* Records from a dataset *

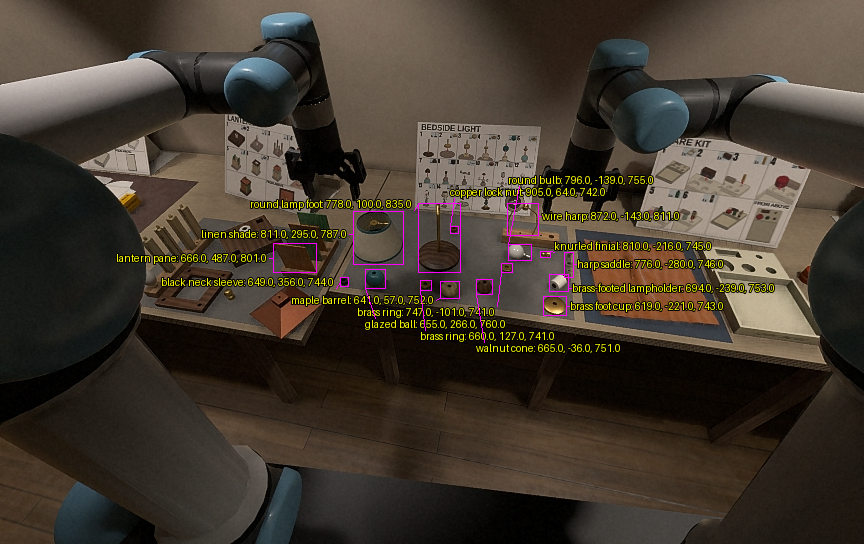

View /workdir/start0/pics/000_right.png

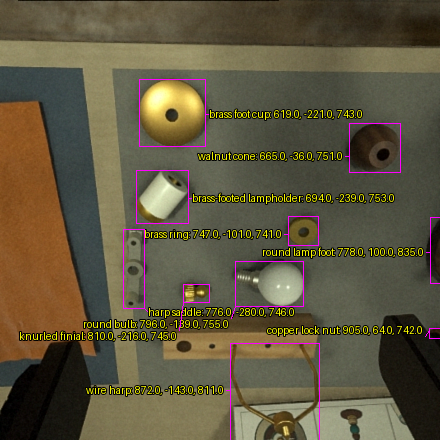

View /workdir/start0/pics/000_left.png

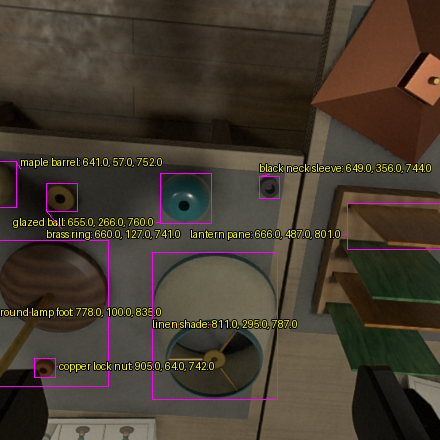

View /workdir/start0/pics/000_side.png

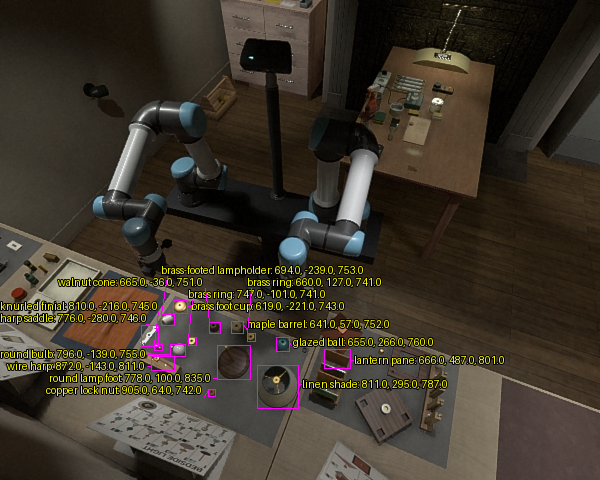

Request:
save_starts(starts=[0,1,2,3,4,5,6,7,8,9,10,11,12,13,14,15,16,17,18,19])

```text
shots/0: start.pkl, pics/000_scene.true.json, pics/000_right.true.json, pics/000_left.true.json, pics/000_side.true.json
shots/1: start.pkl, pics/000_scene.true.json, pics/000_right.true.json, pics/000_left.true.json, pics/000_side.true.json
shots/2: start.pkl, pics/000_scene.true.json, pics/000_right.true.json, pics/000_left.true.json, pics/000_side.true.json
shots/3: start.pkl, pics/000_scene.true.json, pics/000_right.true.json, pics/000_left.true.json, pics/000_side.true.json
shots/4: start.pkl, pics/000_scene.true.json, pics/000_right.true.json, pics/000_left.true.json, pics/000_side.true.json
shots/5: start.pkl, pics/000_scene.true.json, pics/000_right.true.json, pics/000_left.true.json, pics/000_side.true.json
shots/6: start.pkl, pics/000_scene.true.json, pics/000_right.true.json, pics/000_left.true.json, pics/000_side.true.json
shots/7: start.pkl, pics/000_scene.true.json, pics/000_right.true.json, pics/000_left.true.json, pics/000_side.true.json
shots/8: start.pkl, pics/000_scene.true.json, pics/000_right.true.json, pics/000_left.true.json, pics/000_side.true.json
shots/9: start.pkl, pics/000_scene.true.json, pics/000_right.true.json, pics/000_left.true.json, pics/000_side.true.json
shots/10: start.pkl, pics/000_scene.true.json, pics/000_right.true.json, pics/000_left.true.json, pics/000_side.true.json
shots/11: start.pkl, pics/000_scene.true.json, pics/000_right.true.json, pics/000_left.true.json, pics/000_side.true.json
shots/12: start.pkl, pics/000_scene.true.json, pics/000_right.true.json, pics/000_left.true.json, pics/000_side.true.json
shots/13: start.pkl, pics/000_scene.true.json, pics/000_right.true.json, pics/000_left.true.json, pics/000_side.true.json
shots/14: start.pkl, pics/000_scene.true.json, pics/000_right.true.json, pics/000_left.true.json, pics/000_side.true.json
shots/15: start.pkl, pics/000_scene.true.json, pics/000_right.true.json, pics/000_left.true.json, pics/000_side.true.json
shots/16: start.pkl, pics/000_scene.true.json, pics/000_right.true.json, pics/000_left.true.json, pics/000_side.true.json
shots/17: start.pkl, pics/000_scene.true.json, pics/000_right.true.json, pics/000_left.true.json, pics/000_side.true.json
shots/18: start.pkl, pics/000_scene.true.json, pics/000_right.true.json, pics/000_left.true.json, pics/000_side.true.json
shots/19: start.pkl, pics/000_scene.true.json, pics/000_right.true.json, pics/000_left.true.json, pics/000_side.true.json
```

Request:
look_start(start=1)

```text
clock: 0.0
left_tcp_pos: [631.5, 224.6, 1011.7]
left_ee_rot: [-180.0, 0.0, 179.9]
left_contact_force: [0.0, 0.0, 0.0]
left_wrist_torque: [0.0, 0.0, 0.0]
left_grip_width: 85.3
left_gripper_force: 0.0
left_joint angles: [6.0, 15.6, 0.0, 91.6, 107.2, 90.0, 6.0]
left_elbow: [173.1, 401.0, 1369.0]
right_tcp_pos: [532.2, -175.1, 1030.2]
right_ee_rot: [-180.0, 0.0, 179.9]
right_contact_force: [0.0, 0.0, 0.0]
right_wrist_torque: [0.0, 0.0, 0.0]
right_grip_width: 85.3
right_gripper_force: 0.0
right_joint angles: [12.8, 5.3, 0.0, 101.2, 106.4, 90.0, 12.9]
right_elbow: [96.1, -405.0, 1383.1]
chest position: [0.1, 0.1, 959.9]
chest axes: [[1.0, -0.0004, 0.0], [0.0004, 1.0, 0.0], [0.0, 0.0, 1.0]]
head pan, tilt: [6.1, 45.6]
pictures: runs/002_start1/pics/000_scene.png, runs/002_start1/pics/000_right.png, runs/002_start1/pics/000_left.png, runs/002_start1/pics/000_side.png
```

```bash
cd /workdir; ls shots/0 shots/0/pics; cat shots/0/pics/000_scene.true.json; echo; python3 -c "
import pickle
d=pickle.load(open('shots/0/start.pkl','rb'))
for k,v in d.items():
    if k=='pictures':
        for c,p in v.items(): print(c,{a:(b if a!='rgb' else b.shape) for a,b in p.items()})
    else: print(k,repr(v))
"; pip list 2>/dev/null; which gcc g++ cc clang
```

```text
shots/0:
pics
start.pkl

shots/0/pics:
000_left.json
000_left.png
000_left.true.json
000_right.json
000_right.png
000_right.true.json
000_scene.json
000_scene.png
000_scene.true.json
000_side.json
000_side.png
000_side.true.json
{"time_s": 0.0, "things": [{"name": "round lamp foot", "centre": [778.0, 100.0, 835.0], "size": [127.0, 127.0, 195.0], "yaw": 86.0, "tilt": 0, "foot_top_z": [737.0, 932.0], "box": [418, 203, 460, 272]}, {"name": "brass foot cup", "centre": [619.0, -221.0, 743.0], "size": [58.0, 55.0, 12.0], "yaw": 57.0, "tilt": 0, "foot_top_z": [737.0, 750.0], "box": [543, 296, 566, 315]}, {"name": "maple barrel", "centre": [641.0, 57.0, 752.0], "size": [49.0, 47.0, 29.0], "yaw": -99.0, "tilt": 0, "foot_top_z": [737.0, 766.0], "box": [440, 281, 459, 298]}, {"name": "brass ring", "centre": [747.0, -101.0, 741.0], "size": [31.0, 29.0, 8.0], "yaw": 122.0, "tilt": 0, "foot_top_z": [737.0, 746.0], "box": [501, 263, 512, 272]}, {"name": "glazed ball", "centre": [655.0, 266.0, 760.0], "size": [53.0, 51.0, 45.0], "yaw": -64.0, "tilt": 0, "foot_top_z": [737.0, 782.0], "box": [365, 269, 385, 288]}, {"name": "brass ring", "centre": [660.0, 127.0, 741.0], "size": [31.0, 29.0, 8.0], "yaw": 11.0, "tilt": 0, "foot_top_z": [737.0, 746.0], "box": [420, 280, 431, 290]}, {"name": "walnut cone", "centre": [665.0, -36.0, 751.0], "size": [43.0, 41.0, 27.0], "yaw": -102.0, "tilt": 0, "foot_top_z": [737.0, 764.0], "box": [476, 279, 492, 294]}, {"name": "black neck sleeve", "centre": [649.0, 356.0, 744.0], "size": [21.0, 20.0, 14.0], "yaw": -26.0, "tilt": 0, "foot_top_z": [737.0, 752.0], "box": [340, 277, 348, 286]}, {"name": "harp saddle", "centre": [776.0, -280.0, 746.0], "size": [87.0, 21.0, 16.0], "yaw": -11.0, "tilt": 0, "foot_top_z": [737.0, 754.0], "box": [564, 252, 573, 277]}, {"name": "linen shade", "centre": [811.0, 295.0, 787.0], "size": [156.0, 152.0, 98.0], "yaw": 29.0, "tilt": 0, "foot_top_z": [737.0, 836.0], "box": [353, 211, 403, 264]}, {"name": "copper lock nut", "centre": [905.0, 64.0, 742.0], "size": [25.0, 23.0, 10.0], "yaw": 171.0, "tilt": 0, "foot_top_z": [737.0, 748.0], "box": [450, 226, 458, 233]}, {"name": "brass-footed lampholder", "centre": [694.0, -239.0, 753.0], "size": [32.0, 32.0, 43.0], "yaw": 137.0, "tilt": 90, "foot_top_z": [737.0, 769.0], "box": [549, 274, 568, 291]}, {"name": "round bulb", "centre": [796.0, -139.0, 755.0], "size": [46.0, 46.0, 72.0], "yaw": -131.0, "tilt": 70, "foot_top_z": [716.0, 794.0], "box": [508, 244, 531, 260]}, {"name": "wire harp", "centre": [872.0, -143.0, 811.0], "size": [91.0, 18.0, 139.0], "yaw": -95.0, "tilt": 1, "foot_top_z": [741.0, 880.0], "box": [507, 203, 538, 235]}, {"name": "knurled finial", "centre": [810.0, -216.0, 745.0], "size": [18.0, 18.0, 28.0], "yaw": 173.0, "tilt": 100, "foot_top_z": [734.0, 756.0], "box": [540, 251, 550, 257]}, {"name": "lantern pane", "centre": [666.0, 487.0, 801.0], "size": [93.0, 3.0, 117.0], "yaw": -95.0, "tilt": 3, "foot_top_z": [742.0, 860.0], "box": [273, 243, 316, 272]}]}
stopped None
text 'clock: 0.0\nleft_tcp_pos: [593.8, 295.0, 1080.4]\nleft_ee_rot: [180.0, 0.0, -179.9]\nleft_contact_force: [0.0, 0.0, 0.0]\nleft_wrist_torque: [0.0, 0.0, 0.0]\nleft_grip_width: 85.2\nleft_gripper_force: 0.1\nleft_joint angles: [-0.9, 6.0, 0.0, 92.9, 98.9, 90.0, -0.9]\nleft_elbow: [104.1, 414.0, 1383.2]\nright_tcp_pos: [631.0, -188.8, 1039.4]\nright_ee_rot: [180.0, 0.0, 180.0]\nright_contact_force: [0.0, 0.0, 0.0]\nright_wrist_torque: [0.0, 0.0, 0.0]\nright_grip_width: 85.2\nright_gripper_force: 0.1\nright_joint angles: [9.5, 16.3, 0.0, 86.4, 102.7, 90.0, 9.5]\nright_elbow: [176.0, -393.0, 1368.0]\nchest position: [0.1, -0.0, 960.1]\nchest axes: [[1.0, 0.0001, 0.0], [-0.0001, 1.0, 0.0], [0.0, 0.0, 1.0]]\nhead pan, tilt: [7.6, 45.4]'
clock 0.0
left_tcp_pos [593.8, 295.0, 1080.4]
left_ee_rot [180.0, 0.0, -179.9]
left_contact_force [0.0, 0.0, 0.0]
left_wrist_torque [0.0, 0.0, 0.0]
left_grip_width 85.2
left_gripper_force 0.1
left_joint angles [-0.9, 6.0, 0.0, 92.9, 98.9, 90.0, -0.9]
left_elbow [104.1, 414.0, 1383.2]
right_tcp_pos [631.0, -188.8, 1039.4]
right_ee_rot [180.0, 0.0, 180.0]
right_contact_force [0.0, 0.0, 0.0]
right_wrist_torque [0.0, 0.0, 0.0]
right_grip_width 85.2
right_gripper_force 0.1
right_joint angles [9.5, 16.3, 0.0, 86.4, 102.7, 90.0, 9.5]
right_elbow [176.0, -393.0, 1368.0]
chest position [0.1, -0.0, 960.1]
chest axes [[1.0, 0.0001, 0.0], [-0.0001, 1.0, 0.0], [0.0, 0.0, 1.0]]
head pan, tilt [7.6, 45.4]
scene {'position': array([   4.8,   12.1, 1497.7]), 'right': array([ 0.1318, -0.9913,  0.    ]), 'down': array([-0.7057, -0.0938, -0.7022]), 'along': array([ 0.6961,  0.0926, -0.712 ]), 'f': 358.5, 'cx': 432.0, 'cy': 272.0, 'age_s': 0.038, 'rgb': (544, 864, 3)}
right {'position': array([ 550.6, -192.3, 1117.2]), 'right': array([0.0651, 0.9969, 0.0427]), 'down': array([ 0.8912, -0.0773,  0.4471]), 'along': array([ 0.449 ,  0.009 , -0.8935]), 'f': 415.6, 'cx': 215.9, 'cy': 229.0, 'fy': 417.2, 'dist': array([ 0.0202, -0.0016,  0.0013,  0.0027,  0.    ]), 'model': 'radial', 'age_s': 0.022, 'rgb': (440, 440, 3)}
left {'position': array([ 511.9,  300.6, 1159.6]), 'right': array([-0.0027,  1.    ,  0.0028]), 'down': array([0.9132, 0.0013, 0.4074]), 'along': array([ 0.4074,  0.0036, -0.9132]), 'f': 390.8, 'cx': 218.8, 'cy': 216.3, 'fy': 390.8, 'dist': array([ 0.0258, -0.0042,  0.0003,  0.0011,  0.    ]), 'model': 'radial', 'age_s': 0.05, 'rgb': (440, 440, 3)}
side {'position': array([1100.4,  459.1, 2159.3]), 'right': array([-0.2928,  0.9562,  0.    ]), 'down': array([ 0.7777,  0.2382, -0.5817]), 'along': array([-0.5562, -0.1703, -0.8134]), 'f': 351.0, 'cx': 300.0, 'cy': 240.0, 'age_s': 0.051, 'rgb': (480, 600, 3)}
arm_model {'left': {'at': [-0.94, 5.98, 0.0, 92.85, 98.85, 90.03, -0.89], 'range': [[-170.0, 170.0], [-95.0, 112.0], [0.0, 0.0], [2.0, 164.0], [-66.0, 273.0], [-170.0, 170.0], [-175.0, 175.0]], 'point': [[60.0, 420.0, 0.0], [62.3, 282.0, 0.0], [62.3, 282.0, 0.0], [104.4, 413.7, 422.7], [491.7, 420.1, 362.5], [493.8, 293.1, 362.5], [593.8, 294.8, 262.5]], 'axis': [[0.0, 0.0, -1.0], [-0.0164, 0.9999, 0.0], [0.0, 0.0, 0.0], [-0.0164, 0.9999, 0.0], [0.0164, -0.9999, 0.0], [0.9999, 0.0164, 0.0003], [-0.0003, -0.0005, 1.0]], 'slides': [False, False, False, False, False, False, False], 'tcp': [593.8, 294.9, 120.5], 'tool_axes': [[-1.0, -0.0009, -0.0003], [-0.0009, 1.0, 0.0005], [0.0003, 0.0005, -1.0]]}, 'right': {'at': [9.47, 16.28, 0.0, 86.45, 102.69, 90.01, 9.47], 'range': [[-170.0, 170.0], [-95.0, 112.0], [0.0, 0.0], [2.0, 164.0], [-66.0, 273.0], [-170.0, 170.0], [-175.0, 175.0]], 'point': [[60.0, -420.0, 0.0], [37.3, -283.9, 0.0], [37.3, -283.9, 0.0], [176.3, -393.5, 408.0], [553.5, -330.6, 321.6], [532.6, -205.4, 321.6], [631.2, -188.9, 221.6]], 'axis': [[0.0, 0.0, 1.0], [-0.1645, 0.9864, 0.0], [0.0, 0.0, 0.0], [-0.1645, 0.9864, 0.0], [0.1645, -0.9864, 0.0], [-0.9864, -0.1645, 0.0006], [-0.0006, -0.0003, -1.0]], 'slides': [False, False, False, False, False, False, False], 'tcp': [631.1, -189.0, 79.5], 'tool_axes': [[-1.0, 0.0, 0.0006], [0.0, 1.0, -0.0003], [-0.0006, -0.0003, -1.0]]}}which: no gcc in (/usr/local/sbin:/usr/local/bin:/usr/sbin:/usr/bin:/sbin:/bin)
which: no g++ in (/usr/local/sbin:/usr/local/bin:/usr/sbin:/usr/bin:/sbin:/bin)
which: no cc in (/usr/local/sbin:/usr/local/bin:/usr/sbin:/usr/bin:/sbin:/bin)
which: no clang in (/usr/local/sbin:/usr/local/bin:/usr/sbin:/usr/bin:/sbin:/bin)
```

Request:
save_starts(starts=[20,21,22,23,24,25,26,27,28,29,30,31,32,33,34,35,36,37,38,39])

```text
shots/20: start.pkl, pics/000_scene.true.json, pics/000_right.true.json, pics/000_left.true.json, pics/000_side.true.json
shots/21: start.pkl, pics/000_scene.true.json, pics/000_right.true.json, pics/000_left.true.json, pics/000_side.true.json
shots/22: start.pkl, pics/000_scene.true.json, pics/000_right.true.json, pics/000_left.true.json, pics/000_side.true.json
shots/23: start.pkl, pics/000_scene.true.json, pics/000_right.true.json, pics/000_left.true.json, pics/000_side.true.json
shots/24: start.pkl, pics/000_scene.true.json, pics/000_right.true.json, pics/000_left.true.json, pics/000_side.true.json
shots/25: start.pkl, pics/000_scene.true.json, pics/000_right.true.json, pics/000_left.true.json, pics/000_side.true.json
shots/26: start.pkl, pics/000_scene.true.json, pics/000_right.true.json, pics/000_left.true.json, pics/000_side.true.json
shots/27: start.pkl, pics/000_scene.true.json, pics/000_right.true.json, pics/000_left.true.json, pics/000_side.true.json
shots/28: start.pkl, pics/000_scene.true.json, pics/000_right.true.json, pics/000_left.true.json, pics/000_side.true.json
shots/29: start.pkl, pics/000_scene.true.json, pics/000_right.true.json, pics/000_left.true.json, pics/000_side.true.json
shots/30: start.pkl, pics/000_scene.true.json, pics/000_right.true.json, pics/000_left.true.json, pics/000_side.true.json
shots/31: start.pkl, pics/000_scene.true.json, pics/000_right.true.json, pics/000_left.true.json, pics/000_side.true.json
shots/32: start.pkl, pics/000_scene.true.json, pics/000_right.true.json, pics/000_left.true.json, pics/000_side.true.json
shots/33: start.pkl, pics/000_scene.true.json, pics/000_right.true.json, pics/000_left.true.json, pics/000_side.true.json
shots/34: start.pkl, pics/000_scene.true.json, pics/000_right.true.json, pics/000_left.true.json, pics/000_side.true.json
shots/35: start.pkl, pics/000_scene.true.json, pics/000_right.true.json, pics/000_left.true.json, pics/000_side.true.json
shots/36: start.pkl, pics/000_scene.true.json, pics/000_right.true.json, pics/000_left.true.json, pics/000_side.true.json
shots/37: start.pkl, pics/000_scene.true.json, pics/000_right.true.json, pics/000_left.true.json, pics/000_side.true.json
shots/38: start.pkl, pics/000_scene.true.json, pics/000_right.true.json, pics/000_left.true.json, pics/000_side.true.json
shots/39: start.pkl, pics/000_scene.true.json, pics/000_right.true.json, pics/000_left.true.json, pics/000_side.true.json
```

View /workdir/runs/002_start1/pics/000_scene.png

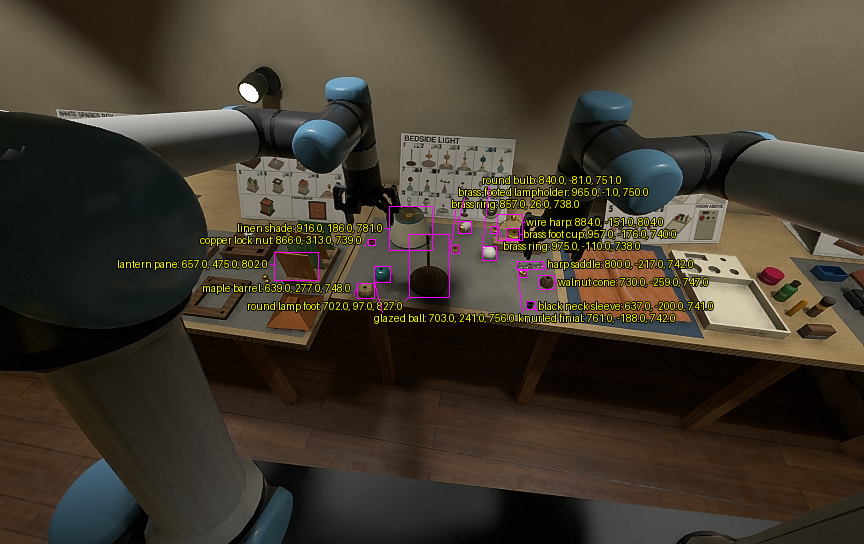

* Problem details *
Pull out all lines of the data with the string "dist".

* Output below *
right {'position': array([ 550.6, -192.3, 1117.2]), 'right': array([0.0651, 0.9969, 0.0427]), 'down': array([ 0.8912, -0.0773,  0.4471]), 'along': array([ 0.449 ,  0.009 , -0.8935]), 'f': 415.6, 'cx': 215.9, 'cy': 229.0, 'fy': 417.2, 'dist': array([ 0.0202, -0.0016,  0.0013,  0.0027,  0.    ]), 'model': 'radial', 'age_s': 0.022, 'rgb': (440, 440, 3)}
left {'position': array([ 511.9,  300.6, 1159.6]), 'right': array([-0.0027,  1.    ,  0.0028]), 'down': array([0.9132, 0.0013, 0.4074]), 'along': array([ 0.4074,  0.0036, -0.9132]), 'f': 390.8, 'cx': 218.8, 'cy': 216.3, 'fy': 390.8, 'dist': array([ 0.0258, -0.0042,  0.0003,  0.0011,  0.    ]), 'model': 'radial', 'age_s': 0.05, 'rgb': (440, 440, 3)}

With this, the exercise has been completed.